A Limnology of the State: Expertise, Statecraft, and the Politics of Waterforms in the Cauca Valley, Colombia (1910–1988)

(University of California, Davis. Doctoral dissertation)

This research project focuses on the political, economic, and technoscientific practices that make modern rivers in the contemporary Cauca Valley (Colombia), an eco-region with a long history of contention around the distribution of water use and land ownership. Through archival research and ethnographic writing, I examine the material, affective, and conceptual forces of technological revolutions and their aftermaths as they make—and unmake—rivers. More specifically, my work examines how people, water, mud, crops, technologies, and calculative devices interact through practice, forming 'rivers' while considering how these practices relate to global discussions about river management and ecological well-being.

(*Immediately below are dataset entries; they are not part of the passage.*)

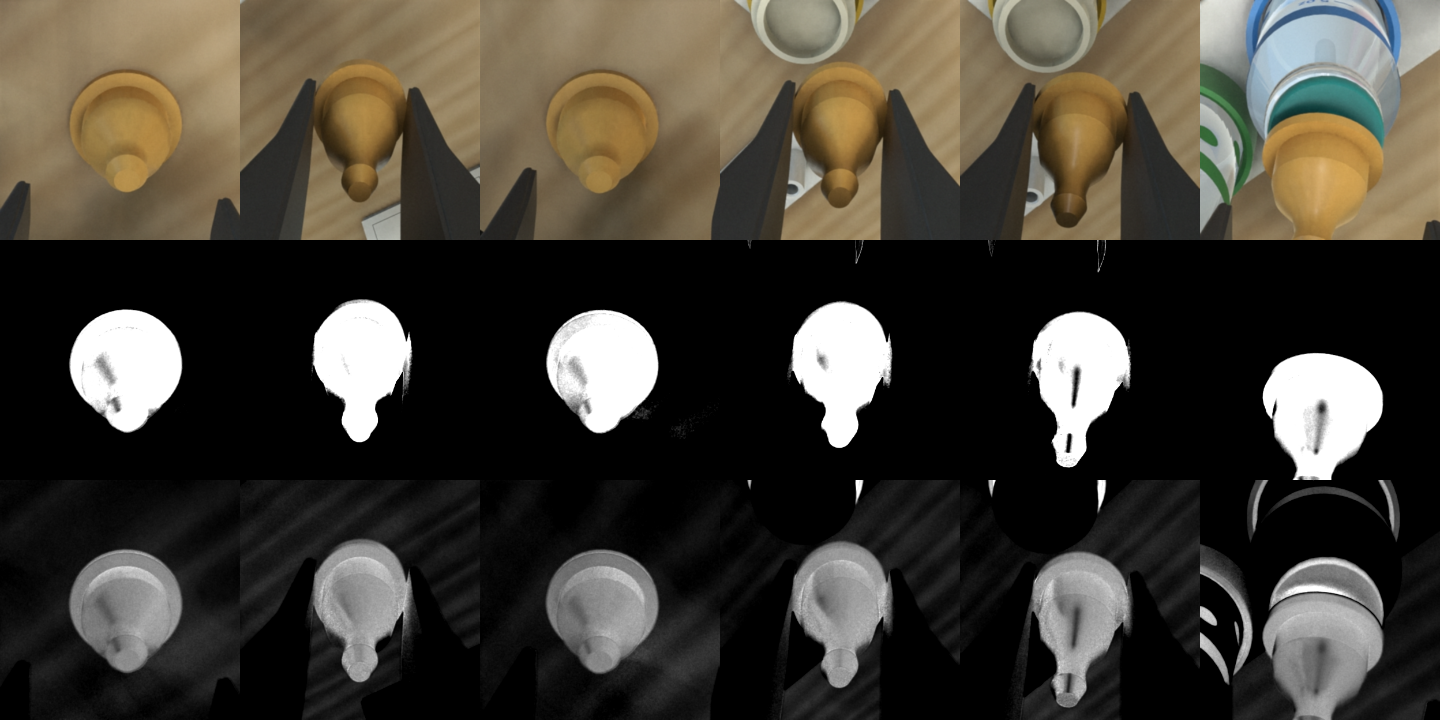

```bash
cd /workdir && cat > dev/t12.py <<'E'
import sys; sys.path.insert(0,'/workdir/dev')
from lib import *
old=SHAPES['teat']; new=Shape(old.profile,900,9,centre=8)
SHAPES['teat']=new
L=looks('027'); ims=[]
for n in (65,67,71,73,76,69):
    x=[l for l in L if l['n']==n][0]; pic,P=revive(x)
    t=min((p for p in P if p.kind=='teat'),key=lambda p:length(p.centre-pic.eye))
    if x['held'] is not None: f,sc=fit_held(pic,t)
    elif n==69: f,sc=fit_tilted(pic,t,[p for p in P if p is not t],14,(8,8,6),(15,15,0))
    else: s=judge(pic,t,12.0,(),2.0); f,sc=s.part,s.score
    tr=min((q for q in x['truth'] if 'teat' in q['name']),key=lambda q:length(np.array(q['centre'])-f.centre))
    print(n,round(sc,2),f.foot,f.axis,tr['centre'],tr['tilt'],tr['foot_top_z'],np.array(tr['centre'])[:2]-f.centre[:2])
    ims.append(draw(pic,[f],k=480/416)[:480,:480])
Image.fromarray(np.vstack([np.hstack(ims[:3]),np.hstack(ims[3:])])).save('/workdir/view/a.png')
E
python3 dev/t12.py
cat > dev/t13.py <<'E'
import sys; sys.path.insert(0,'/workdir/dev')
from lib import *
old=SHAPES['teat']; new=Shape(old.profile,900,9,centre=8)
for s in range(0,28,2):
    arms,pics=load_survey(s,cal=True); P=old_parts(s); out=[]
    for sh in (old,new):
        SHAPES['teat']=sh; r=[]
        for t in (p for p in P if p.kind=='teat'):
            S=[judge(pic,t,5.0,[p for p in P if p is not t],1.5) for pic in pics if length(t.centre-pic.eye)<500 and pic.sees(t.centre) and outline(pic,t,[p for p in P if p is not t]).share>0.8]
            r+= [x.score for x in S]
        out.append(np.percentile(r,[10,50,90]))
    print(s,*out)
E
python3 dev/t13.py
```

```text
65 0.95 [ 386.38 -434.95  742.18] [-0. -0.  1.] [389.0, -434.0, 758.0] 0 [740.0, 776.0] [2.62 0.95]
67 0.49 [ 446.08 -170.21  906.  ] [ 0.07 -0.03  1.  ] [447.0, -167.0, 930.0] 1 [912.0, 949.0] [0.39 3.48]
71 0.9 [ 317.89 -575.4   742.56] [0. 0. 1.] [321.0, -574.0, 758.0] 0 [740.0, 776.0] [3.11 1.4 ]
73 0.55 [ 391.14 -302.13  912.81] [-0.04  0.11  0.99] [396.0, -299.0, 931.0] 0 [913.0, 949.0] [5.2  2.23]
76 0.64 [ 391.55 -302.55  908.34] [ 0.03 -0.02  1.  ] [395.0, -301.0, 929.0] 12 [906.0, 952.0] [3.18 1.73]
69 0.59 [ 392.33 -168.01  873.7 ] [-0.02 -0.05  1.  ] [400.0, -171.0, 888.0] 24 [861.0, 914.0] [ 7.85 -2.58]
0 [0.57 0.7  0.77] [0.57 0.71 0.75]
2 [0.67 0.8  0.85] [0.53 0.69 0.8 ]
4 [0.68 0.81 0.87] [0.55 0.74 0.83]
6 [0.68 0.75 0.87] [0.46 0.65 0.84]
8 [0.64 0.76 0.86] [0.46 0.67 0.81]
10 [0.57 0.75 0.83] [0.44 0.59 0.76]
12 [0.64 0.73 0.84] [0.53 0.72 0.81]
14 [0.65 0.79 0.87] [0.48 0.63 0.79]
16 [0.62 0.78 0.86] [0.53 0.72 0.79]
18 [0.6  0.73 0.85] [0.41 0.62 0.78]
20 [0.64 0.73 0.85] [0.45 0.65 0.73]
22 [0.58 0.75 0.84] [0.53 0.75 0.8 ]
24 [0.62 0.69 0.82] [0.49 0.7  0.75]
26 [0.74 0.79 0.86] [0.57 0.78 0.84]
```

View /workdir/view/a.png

Chapter 1 traces the early emergence of volume-based hydric statecraft in the Cauca Valley. Rooted in hydrological science, volume and flow became central to provincial state efforts to render waterbodies legible to legal, technical, and infrastructural intervention. Amid economic modernization initiatives and plans, rivers and wetlands were no longer approached as bounded natural features, but as quantifiable volumes to be inscribed on charts, governed through levees and norms, and allocated among competing users. Drawing on technical reports and government archives from the Departamento del Valle del Cauca, I show how volumetric reasoning enabled new relations between riverine ecologies and state actors and articulated emergent forms of jurisdiction. As engineers and legal officials grappled with rapidly changing volumes, state capacities were co-produced through a gathering of knowledge practices, material devices, and juridical forms.

This is a map of southwestern Colombia using data from the HydroSHEDS (RIV) - South America river network at 30s resolution. You see the Cauca basin to your left and the Magdalena basin to your left.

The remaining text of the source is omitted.